А потом проснулась резко, глаза распахнула. Все тот же белый потолок, люстра трехрожковая над головой. Сына рядом нет, только запах этот будто до сих пор чувствую. На миг показалось даже — может, Давид его уже привез? Может, он вчера за ним отправился?
Я встала, чуть покачнувшись: голова закружилась, но медлить больше не могла. Спустилась по лестнице вниз, сердце учащенно колотилась. Я бы все на свете отдала, чтобы здесь, на первом этаже, меня уже ждал мой сын, чтобы бросился в объятия, крепко сжимая своими маленькими руками и шепча чуть слышно в шею «я тебя так люблю, мамочка, ты лучшая самая на свете!»
Но сына не было.
И Давида.
Запах, что после сна казался настоящим, тоже рассеялся, оставляя меня с жестокой реальностью наедине.
Я по-прежнему была одна в большом доме. Тяжело шаркая теплыми тапочками, я прошла на кухню, щелкнула включателем чайника по привычке. Даже если чай не пила — чайник всегда должен был быть горячим. Попыталась вспомнить, когда ела в последний раз, и не смогла. Не до еды было.
Бросила чайный пакетик в чашку, плеснула туда кипятка и села, в окно глядя. Там весна ранняя, от снега не следа уже, и небо чистое-чистое, голубое. На деревьях еще только-только почки собираются набухнуть, еще недели две три и пробьется первая листва.

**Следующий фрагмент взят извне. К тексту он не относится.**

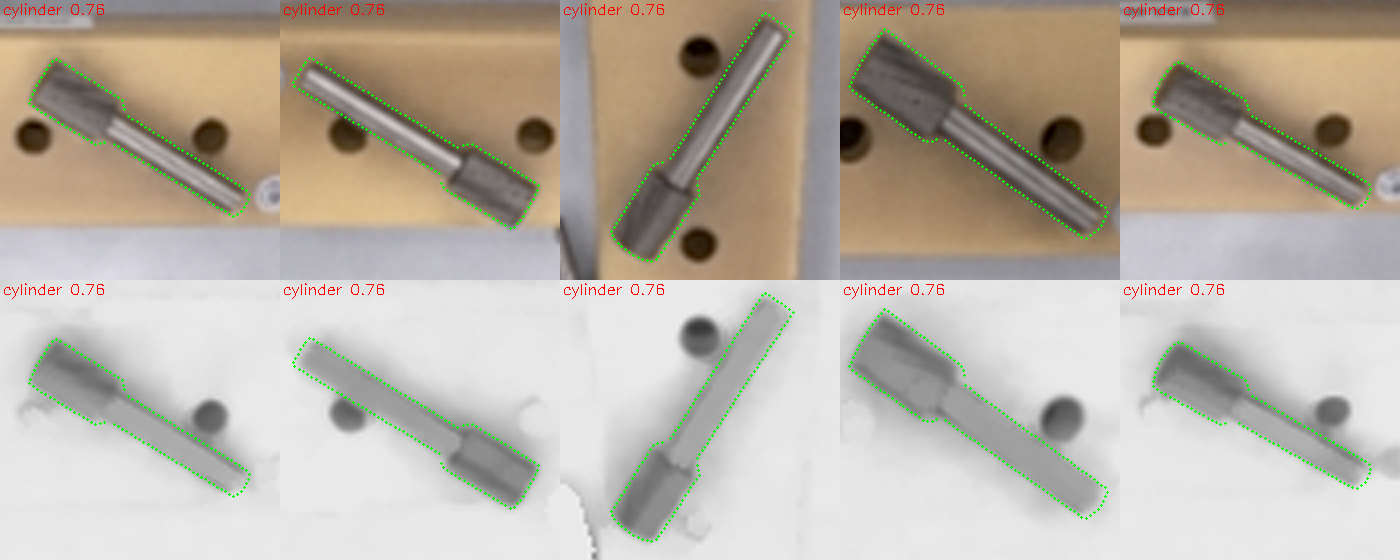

Я мысленно посчитала — из срока, что мне отводил Виктор, осталось чуть больше половины. А мы уже таких делов наворотили… Я не знала, поверит ли он в нашу с Давидом смерть. Виктор был подозрительный очень и чуйка у него работала будь здоров. Поэтому он и продержался столько лет в своем опасном бизнесе.
О нем думать не хотелось.
Я подошла к окну ближе, грея руки о чашку, а потом увидела, как во двор машина заехала. Охрана пропустила, значит, свои кто-то, может, Давид приехал. Я не различала уже черные однотипные джипы, на которых мы передвигались, все они казались на одно «лицо».
Автомобиль бросили прямо перед окнами. Я услышала, как хлопнула дверь, а потом появился Давид.
Я на цыпочки привстала, пытаясь разглядеть, нет ли с ним рядом никого? До боли сжала ручку уцелевшей чашки, отсчитывая секунды, но моего сына там не было.
Только Чабашев.
Смотрю на его лицо, на суровую линию скул, на нахмуренные брови. А потом взгляд мой опускается ниже, и я вижу, как под распахнутым пиджаком прячется кобура наплечная. А в ней — пистолет.
Давид идет, печатая каждый шаг, походка решительная, а мне вдруг не по себе стало.
Зачем ему оружие здесь, в доме? Нас охраняет вооруженные люди, с автоматами, а ему — ему зачем?
Он загрохотал входной дверью, зашел. Я его не видела отсюда, слышала только, как он остановился, сделав несколько шагов. Под ногами хрустели осколки моего вчерашнего психоза, я не стала ничего убирать.
Крикнул:
— Мирослава!
И по голосу его не понять, что у него на душе. Нечитаемые интонации, абсолютно.
Прятаться было глупо, хоть и страшно, черт возьми.
— Мирослава!! — крикнул он еще громче, под подошвой его обуви снова осколки хрустят, звук приближается.
— Я здесь.
Я чашку отложила и пошла к нему на встречу.
Мы столкнулись в дверях кухни, так близко, лицом к лицу.